Pound for pound, the best writing on chili and, more generally, the serious business of the relationship of cowboys to their meat, can be found in the essay of John Thorne in his book, “Serious Pig.”

For me, I love beans, but I prefer them served on the side, seasoned just the way I like them, and the chili itself pure. No tomato, either. Never been to Texas neither. I’ve never lived with a woman, however, who accepts this version of chili.

I vote for beans. If that means it’s not “real chili,” fine. I hereby suggest that we call it, “Better than chili.”

Because it is.

Not only do I put beans in my chili.

But I put celery too.

So there.

DeHusband isn’t making chili. He’s making chopped hamburger in a bowl. Tell him to straighten up or his kitchen privileges will be revoked.

Depending on the bean, beans detract from the authentic Red River experience. I cook mine separate and add only at the last minute.

HEATHEN!!!

Go here.
Read.
Learn.
Frankly, put whatever you want in your chili. Just don’t expect me to call it chili.

chili

n 1: ground beef and chili peppers or chili powder often with tomatoes and kidney beans [syn: chili con carne]

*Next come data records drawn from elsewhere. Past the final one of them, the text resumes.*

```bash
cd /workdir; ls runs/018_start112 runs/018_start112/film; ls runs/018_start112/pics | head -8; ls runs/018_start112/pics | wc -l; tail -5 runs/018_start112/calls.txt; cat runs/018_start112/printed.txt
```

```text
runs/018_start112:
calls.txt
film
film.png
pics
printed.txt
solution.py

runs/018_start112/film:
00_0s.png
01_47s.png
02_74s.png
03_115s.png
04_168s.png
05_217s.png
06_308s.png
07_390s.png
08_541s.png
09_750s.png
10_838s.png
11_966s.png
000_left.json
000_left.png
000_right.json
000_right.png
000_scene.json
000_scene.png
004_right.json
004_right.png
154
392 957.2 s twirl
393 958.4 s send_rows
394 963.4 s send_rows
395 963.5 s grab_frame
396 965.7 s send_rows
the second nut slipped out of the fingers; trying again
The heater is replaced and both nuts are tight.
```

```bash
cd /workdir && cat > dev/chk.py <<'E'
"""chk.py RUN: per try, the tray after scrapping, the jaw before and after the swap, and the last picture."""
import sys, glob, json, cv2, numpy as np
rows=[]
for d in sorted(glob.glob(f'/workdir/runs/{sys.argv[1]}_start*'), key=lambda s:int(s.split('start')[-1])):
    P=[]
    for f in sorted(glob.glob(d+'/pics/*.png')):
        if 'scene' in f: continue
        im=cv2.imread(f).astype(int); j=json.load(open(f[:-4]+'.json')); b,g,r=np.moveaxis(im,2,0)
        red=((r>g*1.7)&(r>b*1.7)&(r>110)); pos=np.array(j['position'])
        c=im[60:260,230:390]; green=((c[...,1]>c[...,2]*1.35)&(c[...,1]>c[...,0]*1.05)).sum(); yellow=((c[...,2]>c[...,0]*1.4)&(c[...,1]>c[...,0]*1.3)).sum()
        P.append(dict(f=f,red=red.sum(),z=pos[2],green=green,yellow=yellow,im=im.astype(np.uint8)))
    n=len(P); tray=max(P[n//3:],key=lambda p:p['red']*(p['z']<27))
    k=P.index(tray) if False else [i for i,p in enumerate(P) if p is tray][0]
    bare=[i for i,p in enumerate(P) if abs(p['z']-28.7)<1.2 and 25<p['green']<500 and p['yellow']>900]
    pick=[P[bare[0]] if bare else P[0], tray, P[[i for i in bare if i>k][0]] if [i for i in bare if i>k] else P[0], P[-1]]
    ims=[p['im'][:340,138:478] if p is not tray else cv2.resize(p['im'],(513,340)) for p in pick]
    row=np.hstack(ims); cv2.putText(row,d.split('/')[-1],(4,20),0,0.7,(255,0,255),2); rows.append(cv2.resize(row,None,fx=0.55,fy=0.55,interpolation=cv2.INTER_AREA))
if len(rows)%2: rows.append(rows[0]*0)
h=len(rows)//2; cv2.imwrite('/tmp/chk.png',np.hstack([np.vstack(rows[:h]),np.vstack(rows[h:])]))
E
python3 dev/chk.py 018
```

So…according to dictionary.com…you have to use ground beef.

Heathens!

:slight_smile:

I don’t use ground beef.

I agree with Kolak of Twilo. That’s not chili. With the addition of celery, you’ve just crossed over into stew.

I’m with Miller, Odin and many others.
If you like beans or tomatoes or turkey or chocolate in your chili and that’s how you like it and you want to call it chili then good for you. If you are a chili snob … sorry, I mean “purist” and you come to my home and rant about how stupid I am because my chili can’t have 3 kinds of beans, celery, green peppers and tomatoes and I shouldn’t call it chili because it’s really vegetable bean tomato soup with chili spices then you are not only welcome to not eat my “chili” but you are also welcome to leave. Thankyouverymuch.

In my opinion, chili is a stew primarily spiced with chili peppers and cumin.

The rest is just details.

So, curry qualifies as chili?

You people are weird.

Kolak’s link has a very good explanation of the history of chili, and in chili cook-offs where chili itself was invented beans are generally not allowed. So much so that the songwriter Ken Finlay wrote a little ditty called “If You Know Beans About Chili, You Know That Chili Has No Beans.” A sample lyric:

Obviously, each region has its own take on chili, and the definition of the stew has evolved to include variants with beans & celery & spaghetti & whatnot. Generally, everywhere outside the Southwest, I expect chili to contain all sorts of unorthodox ingredients, and I don’t care. I think most people outside the Southwest, as evidenced by this thread, think real chili comes with beans and an assortment of vegetables. That’s fine–just be careful what you call it to a New Mexican or Texan.